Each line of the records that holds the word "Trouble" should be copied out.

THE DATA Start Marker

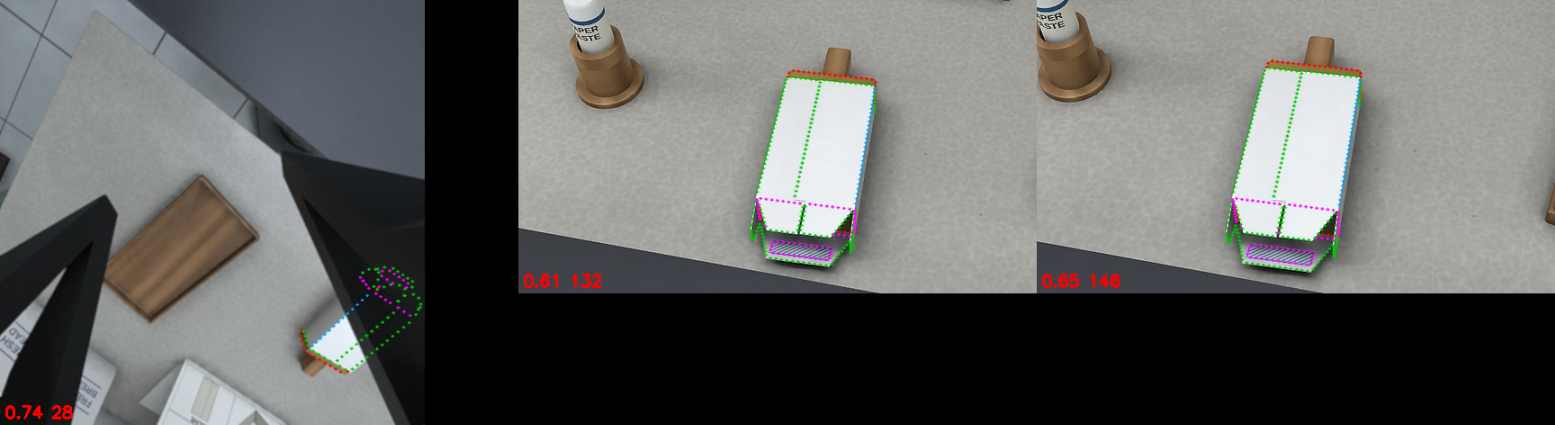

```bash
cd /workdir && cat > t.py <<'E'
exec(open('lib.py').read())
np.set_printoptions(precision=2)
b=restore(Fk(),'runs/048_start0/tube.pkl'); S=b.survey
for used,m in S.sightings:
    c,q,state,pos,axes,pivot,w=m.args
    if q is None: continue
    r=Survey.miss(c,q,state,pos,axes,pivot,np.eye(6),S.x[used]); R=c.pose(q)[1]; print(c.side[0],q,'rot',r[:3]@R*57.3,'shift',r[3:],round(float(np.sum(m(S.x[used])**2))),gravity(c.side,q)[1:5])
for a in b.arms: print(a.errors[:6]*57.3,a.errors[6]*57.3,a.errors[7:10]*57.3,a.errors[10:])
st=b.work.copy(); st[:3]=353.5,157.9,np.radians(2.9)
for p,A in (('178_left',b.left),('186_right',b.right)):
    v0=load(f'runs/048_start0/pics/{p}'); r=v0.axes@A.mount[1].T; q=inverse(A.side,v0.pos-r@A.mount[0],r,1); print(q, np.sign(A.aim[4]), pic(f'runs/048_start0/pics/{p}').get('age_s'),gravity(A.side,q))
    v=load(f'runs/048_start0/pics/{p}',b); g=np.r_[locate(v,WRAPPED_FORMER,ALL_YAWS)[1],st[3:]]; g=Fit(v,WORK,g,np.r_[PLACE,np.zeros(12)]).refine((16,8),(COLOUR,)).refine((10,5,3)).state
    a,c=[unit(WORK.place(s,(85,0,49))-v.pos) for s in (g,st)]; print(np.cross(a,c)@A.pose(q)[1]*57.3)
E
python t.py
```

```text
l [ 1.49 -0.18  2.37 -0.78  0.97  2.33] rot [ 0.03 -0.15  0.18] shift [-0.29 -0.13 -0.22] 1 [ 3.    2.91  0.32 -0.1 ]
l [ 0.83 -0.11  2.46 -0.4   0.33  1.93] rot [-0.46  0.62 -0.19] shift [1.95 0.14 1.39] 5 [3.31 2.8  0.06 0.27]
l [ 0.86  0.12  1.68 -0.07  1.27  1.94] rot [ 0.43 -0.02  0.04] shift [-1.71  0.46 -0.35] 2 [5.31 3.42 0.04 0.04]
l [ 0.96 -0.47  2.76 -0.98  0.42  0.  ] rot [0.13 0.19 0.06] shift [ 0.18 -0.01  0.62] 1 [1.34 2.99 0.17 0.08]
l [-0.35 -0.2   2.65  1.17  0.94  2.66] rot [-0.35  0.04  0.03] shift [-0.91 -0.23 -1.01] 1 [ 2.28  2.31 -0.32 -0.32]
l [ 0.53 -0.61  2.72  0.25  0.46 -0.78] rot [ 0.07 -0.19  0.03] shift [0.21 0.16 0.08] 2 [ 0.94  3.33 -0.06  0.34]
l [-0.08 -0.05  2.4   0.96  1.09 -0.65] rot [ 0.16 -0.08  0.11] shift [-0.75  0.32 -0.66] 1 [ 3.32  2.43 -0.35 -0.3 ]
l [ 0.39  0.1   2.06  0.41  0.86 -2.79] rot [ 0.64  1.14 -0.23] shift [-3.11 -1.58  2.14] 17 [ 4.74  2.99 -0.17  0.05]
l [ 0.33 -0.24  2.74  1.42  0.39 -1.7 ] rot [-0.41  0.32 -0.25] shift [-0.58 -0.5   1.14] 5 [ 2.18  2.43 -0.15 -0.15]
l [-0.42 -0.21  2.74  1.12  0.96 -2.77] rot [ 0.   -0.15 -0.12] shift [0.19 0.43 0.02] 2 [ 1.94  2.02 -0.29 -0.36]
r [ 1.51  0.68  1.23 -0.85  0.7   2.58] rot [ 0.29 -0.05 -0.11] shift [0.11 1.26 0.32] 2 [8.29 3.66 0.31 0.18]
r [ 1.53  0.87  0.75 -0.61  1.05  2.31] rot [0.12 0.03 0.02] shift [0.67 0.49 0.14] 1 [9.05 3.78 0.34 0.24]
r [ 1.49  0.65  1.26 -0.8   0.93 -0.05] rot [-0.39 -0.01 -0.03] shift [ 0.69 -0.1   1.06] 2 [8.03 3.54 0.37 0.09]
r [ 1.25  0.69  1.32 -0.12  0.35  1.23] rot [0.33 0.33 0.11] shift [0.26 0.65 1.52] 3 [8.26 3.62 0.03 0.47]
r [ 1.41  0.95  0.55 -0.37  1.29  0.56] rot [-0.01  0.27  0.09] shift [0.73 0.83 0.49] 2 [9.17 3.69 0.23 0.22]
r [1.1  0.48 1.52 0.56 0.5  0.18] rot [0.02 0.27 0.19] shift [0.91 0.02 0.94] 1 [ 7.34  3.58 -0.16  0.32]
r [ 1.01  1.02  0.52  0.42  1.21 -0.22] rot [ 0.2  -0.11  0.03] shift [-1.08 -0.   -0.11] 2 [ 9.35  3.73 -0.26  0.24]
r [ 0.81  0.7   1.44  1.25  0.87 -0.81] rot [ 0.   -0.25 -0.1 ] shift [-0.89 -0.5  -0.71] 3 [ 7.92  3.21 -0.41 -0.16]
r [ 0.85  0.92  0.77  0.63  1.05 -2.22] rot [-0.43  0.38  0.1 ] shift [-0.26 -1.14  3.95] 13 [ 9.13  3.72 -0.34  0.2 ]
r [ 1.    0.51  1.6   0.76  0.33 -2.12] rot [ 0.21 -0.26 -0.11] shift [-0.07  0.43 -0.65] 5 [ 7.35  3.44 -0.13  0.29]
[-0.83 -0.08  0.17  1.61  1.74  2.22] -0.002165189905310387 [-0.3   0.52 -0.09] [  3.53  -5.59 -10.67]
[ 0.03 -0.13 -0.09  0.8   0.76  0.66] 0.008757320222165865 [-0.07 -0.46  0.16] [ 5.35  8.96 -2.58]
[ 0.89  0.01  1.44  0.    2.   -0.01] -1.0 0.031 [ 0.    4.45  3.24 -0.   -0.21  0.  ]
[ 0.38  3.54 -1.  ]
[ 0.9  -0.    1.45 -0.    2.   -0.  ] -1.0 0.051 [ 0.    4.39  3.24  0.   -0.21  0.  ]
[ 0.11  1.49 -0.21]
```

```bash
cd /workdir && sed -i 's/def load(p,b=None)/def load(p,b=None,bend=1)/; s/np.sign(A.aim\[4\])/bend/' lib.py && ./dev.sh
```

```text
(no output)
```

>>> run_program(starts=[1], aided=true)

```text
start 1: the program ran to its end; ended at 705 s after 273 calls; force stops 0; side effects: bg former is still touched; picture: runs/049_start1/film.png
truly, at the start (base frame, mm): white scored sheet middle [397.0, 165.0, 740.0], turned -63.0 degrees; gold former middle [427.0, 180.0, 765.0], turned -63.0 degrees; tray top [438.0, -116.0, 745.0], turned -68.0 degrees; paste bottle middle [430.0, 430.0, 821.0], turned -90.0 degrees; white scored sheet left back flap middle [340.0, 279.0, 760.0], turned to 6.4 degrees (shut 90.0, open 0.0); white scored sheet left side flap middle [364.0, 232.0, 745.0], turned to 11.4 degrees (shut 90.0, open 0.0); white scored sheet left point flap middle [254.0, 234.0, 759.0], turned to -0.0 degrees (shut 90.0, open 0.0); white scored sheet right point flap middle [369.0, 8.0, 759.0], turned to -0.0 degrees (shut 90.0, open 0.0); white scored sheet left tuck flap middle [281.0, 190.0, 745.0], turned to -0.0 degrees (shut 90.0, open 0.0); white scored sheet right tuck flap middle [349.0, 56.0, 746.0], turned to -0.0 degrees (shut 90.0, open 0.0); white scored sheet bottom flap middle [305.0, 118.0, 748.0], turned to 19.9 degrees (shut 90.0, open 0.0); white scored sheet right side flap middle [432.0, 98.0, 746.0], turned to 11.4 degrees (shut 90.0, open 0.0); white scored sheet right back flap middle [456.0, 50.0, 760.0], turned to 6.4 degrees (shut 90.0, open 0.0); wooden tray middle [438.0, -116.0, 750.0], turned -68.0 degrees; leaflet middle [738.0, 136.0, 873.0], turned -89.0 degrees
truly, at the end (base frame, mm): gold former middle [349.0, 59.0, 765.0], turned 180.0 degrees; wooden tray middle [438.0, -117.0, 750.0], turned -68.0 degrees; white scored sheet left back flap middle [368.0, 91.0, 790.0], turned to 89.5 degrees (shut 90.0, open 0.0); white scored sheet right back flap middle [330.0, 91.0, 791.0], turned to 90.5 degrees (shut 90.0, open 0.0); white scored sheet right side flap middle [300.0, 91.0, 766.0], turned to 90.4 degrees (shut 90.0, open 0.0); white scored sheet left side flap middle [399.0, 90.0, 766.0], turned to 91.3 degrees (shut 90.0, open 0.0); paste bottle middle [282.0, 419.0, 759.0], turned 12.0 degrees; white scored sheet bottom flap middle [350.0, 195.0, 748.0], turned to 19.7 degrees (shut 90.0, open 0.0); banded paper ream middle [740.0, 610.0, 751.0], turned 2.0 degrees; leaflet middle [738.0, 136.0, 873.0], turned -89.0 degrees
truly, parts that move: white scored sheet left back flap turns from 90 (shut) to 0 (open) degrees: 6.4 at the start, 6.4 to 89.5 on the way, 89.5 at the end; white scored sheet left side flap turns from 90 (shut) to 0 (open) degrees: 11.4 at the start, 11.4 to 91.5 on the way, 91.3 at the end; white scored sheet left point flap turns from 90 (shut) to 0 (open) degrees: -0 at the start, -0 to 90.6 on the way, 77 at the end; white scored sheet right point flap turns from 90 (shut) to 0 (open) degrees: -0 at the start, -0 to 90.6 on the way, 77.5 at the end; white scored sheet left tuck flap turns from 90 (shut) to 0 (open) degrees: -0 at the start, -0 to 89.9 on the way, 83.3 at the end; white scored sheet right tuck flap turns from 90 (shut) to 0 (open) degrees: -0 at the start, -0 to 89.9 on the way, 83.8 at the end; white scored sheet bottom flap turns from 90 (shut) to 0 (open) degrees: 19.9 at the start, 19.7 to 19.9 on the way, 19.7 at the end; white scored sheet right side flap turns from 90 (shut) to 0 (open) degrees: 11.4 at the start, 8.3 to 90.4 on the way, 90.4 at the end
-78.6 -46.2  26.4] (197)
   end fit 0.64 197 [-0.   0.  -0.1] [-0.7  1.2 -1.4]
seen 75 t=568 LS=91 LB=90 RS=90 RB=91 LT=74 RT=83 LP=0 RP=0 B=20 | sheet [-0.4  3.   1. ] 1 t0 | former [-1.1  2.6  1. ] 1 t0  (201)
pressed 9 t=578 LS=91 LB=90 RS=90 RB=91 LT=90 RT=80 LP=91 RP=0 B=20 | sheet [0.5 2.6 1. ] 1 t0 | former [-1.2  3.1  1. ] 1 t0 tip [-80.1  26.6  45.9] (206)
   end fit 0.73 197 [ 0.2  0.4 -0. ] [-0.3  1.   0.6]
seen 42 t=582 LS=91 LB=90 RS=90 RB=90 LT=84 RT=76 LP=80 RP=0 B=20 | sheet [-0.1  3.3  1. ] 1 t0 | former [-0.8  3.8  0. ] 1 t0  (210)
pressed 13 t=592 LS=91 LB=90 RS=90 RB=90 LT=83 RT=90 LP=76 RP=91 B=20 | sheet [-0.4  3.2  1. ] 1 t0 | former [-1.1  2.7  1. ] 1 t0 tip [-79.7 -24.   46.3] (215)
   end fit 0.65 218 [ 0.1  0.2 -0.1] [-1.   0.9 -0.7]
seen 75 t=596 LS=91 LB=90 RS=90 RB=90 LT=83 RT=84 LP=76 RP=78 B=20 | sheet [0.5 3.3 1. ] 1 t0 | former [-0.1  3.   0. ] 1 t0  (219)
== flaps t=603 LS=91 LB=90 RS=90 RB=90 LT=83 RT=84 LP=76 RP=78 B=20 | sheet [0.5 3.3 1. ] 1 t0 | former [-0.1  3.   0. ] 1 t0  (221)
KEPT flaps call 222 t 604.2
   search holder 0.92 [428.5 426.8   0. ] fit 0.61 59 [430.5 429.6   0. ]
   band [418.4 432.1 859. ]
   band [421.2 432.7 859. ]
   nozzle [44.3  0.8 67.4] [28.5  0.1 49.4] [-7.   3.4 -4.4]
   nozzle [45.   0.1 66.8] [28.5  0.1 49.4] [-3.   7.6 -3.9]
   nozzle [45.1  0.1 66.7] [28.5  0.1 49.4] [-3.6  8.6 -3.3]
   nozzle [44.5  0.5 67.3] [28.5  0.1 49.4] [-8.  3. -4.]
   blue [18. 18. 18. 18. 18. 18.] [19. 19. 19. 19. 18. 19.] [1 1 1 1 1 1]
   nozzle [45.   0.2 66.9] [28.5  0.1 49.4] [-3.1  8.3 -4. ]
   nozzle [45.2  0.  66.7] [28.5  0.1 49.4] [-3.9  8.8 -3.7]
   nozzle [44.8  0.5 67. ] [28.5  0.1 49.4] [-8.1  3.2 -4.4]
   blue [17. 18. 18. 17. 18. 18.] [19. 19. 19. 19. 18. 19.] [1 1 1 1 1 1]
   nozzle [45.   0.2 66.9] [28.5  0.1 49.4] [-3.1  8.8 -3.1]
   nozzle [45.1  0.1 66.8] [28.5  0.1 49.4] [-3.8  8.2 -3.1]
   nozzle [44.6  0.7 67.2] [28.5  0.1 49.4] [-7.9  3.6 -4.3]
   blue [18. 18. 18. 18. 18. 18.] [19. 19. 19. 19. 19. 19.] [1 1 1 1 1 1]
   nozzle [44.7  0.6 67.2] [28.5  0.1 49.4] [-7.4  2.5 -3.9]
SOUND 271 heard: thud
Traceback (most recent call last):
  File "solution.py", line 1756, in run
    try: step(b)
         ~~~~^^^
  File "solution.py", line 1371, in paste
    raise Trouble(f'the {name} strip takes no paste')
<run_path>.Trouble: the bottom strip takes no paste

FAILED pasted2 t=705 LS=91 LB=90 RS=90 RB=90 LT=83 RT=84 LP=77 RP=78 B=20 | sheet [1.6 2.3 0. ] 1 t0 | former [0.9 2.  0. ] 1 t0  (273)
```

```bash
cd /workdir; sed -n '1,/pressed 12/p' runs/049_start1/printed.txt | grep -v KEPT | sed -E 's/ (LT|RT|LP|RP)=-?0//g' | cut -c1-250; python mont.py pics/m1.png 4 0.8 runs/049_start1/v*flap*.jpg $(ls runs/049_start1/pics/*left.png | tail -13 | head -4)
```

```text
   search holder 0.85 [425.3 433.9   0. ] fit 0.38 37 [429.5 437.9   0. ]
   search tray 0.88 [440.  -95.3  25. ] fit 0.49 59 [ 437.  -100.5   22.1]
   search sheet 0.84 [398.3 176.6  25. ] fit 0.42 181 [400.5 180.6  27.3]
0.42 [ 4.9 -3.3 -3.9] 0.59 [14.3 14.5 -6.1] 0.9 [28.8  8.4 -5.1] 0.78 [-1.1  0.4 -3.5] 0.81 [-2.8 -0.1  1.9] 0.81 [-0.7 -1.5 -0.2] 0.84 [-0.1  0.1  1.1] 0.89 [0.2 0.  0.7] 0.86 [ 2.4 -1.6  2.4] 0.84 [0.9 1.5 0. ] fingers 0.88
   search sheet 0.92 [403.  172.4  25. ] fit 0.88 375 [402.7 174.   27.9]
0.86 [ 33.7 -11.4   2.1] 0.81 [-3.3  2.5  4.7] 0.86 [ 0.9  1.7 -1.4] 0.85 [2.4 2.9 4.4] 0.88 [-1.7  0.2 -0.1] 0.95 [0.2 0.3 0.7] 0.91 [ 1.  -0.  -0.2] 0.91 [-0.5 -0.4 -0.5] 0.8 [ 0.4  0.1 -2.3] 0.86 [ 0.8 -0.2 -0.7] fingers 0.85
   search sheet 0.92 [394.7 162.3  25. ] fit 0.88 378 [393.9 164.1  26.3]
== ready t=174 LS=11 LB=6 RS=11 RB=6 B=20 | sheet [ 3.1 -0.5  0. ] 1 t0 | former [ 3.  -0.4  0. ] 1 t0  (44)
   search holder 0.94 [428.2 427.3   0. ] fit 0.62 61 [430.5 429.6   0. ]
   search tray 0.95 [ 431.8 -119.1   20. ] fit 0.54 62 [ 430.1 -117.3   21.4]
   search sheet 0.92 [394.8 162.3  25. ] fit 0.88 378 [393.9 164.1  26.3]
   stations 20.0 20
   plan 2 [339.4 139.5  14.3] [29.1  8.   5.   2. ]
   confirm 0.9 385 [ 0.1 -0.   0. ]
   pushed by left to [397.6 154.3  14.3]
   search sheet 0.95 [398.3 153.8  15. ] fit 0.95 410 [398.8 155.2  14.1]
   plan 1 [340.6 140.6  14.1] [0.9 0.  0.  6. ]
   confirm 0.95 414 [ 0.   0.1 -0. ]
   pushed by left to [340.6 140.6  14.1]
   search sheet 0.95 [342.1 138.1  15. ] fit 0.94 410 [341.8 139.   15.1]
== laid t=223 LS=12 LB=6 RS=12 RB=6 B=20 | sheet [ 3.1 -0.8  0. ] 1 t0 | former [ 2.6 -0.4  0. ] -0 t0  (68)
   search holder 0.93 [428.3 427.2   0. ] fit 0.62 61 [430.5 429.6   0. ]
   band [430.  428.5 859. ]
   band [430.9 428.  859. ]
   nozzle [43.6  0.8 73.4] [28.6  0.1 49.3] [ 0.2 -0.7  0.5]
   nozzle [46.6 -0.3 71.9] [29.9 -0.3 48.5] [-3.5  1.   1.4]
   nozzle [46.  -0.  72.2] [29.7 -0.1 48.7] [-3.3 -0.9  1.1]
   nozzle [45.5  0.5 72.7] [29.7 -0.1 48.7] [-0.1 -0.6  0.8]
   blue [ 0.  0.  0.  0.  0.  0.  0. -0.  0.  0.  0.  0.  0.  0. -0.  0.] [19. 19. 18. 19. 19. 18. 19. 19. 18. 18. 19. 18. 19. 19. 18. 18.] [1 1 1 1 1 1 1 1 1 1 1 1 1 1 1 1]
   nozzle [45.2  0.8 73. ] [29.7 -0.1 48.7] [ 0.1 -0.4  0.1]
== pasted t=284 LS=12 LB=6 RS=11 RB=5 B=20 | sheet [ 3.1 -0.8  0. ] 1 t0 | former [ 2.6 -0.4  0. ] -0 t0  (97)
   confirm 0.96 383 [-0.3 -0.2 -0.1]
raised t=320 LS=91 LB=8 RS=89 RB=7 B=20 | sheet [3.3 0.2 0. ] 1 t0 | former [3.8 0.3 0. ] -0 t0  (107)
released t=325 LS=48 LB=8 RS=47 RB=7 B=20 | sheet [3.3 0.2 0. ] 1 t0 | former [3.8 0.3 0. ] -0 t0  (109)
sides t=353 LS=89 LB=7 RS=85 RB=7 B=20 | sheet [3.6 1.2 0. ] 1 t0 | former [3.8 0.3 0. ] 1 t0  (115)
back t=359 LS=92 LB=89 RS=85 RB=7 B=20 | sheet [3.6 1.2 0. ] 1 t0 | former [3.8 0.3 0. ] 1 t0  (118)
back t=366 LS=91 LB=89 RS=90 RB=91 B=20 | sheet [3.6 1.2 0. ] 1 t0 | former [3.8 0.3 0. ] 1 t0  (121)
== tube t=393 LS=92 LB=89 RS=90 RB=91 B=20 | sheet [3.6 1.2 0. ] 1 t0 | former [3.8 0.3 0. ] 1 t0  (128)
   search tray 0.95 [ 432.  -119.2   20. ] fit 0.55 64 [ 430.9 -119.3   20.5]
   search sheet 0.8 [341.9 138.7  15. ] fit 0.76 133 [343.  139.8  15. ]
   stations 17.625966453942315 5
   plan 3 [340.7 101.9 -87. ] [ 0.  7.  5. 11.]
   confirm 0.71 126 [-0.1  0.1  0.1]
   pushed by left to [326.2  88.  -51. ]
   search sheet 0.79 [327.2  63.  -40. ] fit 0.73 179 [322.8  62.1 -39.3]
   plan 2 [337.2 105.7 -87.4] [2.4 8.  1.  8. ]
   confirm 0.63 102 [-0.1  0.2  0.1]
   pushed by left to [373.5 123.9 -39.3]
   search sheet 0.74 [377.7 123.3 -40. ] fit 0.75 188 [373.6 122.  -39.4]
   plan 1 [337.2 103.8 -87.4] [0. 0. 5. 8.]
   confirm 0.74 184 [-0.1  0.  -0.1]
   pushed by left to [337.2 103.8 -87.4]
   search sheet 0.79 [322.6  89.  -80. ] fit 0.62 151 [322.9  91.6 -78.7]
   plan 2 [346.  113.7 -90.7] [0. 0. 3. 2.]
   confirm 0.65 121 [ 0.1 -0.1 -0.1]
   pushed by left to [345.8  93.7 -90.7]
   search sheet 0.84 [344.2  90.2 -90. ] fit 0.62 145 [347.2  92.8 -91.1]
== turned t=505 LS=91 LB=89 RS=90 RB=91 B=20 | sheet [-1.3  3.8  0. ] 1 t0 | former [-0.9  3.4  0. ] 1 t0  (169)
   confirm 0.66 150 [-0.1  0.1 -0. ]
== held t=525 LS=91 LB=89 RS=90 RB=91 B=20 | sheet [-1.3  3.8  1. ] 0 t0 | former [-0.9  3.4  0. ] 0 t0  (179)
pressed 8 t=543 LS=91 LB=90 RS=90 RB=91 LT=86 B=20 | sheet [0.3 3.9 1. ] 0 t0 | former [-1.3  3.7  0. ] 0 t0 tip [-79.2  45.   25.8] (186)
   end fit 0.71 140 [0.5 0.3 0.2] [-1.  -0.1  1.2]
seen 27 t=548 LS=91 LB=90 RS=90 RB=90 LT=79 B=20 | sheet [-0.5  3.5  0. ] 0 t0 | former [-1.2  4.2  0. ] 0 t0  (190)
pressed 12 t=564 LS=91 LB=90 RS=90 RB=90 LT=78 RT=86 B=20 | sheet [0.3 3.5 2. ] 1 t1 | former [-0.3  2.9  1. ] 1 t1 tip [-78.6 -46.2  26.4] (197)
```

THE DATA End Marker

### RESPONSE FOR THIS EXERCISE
    raise Trouble(f'the {name} strip takes no paste')
<run_path>.Trouble: the bottom strip takes no paste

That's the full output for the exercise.